While African tribespeople is often portrayed as living primitively in various media, Bari – along with a multitude of Black people, anthropologists, and other scholars – have long known that this depiction is false. “My personal exposure to the cultures as great people was from early on. It is accepted that life began in Africa,” she says.
Bari became determined to rectify the misconceptions. “I decided that I would really like to do something that would speak to a broader range of people and get people to see a different perspective,” she said. “And so it really became my mission to instill pride and curiosity for Black people and a learning opportunity for others. Several people in the past year have said to me, ‘That painting looks just like me.’”
Creativity: the Family Lineage
Bari never questioned that she would be an artist. Her mother’s creative output inspired her to be an artist. Now as a mother herself, Bari has influenced one of her sons, Jason Davis, who also is an artist. The gift has come full circle. Several cousins also are artistic.

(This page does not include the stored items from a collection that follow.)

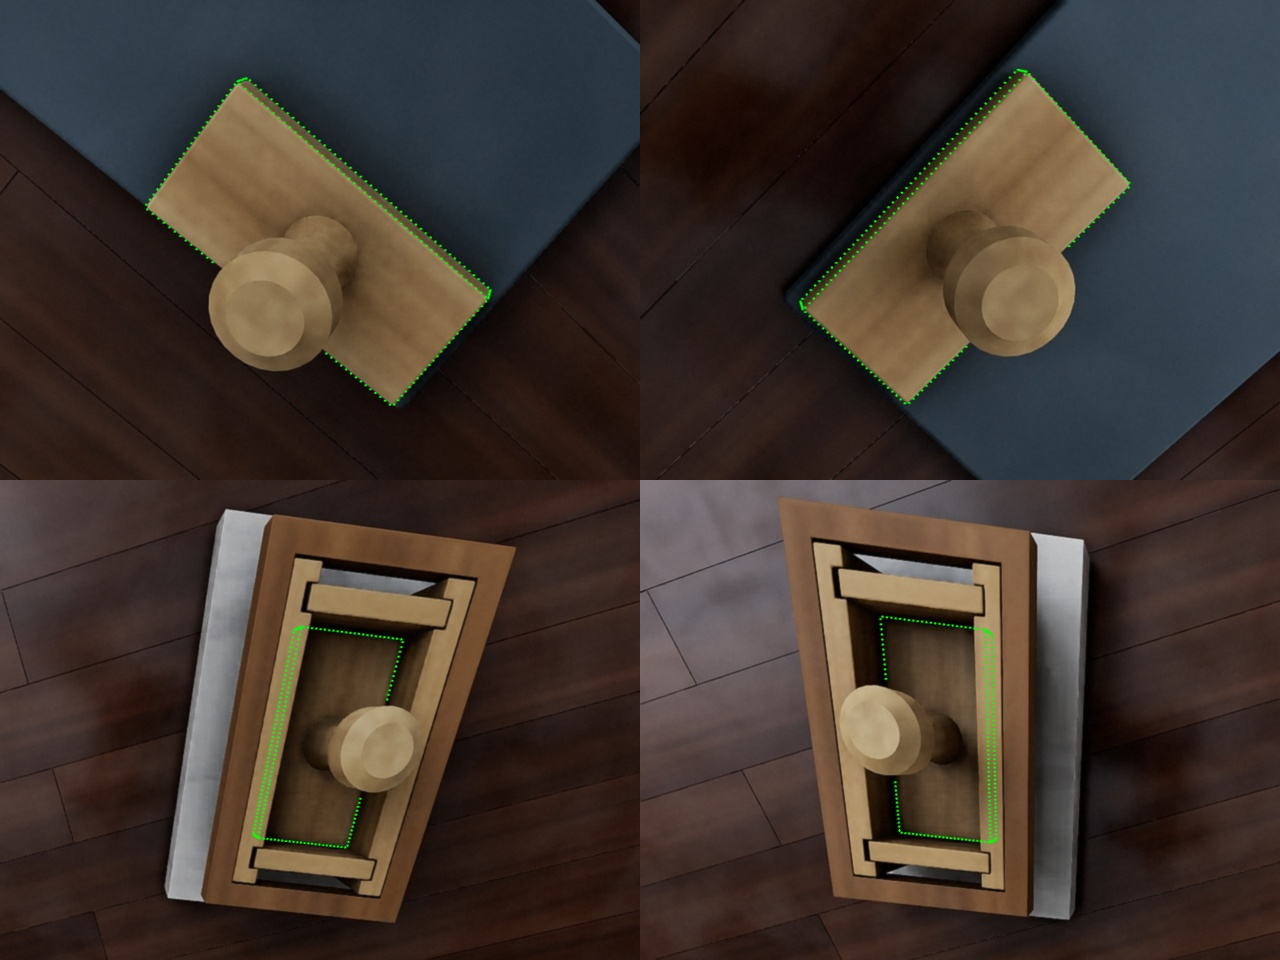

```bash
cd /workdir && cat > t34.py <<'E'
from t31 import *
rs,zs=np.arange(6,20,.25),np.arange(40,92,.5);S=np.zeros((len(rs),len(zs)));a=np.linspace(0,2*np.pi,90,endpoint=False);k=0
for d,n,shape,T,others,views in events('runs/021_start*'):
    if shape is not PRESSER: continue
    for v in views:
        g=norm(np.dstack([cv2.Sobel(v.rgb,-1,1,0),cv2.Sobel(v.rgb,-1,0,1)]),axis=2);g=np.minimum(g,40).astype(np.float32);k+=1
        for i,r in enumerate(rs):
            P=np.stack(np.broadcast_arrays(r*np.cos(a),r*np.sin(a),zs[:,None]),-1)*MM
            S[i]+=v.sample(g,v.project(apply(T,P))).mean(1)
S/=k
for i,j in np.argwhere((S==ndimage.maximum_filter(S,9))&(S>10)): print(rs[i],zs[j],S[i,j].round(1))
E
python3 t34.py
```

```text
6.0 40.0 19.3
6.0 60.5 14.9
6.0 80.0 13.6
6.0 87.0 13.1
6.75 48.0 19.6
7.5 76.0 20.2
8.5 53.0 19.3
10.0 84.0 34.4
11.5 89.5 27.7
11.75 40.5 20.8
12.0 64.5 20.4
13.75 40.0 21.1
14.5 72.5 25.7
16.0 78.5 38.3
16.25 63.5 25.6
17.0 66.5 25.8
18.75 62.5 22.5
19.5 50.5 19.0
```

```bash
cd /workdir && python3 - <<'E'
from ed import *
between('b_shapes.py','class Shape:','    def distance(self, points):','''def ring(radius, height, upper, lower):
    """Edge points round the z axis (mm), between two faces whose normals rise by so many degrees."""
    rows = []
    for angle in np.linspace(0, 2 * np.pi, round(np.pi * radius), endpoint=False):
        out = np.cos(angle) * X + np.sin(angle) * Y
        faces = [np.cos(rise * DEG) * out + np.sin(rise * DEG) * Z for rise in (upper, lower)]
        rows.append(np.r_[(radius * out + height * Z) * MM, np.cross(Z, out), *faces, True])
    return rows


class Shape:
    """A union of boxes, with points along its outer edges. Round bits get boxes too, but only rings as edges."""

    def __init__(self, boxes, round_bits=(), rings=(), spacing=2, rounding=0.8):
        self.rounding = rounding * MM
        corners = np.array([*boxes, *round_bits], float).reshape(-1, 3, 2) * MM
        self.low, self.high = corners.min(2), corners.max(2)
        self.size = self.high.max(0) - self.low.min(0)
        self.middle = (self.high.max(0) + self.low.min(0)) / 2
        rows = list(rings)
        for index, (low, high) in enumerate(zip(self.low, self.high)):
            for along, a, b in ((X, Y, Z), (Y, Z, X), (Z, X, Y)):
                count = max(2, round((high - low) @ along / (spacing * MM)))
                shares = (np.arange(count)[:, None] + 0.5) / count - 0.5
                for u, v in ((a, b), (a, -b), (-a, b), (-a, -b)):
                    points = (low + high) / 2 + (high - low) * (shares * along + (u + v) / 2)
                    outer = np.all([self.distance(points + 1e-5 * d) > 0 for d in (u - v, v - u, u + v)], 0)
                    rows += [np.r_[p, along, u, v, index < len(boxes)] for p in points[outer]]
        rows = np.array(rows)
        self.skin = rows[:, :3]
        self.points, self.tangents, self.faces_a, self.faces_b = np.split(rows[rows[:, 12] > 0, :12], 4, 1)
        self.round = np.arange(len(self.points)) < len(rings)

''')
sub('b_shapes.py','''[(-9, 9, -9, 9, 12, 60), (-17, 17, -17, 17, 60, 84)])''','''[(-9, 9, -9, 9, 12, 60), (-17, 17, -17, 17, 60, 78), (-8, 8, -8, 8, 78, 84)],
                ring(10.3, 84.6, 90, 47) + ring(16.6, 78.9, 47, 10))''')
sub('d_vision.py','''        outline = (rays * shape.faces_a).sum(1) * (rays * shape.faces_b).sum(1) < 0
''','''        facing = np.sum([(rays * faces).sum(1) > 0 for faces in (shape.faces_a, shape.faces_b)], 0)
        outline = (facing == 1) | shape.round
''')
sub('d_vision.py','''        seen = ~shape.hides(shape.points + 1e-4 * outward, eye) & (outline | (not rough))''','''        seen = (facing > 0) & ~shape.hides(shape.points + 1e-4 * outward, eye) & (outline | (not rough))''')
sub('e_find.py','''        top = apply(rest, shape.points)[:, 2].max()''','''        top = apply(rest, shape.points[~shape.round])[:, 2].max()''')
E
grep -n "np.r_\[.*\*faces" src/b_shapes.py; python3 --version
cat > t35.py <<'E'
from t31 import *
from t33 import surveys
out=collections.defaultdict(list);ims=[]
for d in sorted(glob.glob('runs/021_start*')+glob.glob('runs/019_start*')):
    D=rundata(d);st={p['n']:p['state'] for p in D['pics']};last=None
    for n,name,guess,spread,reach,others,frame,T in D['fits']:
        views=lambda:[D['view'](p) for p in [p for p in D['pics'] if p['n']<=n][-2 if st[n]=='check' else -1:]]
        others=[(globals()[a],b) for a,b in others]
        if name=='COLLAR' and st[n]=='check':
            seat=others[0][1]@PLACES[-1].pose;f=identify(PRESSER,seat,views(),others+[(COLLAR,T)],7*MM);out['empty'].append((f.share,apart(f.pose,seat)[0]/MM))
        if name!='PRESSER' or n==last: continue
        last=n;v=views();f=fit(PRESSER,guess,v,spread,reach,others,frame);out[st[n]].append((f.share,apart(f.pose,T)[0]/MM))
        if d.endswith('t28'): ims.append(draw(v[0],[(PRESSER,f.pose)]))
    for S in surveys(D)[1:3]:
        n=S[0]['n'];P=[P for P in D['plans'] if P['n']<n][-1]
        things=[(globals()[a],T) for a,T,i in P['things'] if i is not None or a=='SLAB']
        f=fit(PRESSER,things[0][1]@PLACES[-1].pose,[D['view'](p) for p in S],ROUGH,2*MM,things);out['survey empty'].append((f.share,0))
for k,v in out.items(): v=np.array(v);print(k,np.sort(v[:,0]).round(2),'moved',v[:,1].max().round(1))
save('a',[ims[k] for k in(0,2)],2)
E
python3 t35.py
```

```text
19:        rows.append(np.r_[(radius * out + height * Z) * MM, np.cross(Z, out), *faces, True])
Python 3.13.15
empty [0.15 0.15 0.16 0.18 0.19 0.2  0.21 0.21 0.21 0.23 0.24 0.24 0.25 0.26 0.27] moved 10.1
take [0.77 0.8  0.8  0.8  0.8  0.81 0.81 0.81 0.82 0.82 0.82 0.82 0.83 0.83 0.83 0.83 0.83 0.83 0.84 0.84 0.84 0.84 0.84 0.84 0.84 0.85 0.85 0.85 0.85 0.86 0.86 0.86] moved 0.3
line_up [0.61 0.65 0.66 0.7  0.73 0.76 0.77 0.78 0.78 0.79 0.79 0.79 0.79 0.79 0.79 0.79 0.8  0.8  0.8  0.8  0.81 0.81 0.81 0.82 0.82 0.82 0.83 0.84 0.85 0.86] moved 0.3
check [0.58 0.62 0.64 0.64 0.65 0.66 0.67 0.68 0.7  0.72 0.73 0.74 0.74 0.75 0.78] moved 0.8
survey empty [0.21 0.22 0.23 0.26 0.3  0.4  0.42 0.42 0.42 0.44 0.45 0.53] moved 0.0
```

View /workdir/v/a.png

“My mom emphasized creativity, but her influence was also in her work ethic. I still hear her words to me: ‘Anything worth doing once, if it’s not your best, is worth undoing and redoing again,’” Bari says. “Isn’t it amazing that at 70-plus years old, I’m still listening to her!”

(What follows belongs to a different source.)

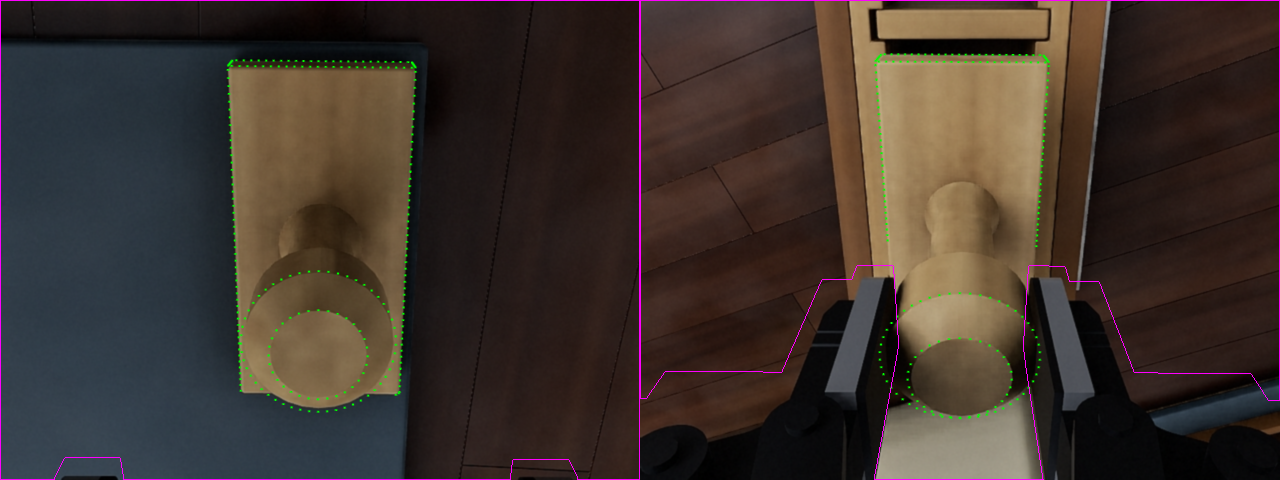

Like her mother, Bari’s interior design and graphic design skills would become her vocation and her art. But because her father thought graphic design was a more practical career than art, Bari compromised with him and studied graphic design for two years at Carnegie Mellon University.

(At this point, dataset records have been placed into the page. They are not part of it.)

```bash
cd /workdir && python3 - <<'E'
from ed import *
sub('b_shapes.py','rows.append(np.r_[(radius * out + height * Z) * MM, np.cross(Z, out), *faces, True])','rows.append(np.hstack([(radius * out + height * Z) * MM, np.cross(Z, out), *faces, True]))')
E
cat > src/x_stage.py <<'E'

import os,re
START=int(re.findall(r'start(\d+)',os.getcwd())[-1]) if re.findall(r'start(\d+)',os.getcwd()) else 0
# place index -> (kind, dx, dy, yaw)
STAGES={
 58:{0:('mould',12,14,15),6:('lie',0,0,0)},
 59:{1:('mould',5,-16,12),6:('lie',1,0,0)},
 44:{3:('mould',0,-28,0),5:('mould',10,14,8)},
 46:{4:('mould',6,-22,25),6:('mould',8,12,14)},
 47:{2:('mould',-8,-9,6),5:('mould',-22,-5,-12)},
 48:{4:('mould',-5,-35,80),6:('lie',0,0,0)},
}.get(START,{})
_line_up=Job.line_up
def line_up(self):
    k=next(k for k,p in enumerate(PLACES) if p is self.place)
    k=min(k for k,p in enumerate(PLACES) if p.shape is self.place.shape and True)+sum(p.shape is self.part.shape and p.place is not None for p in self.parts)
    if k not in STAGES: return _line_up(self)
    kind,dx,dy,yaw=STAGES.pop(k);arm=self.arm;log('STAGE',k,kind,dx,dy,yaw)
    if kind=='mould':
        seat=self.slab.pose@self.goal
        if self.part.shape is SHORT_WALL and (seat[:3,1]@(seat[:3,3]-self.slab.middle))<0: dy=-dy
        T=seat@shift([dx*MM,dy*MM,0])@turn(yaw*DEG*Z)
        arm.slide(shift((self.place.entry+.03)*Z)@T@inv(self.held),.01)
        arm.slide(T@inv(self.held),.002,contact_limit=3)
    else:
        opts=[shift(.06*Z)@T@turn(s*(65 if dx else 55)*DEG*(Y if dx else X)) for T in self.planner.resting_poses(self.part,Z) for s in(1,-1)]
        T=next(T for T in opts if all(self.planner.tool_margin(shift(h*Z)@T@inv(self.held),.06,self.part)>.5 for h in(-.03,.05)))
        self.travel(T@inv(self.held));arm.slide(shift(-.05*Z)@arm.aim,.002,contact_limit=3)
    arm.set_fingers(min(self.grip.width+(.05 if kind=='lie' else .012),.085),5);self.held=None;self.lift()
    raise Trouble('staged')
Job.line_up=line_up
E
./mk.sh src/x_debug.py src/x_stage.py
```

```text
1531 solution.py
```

Eventually, she was able to persuade him to allow her to change paths, and he agreed. She began attending the Rhode Island School of Design from which she earned a BFA in Interior Architecture. Bari and her late husband Ron Davis moved to Philadelphia where she did interior design work as a freelancer and on the staff of Temple University, where she also taught. Not surprisingly, her work was large-scale and applied decorative arts using bold colors and graphic elements.
She and her husband then moved to New Orleans. She continued as an interior designer incorporating decorative finishes and as a graphic designer; she later started her own firm, Arterior Dimensions. She also began painting as a visual artist in a variety of genres, though not on the scale she is now.
Surviving the Storms
Bari knows not to take anything for granted. Ron and Bari had a daughter, a son, and another son on the way when Ron died in a boating accident. Bari was a widow for more than a decade while working and raising her children.
Despite her grief, Bari continued to be involved in professional organizations, serving on two national interior design oversight boards and the Louisiana State Board of Examiners for Interior Design. She also was a community college interior design instructor and an elementary school art teacher.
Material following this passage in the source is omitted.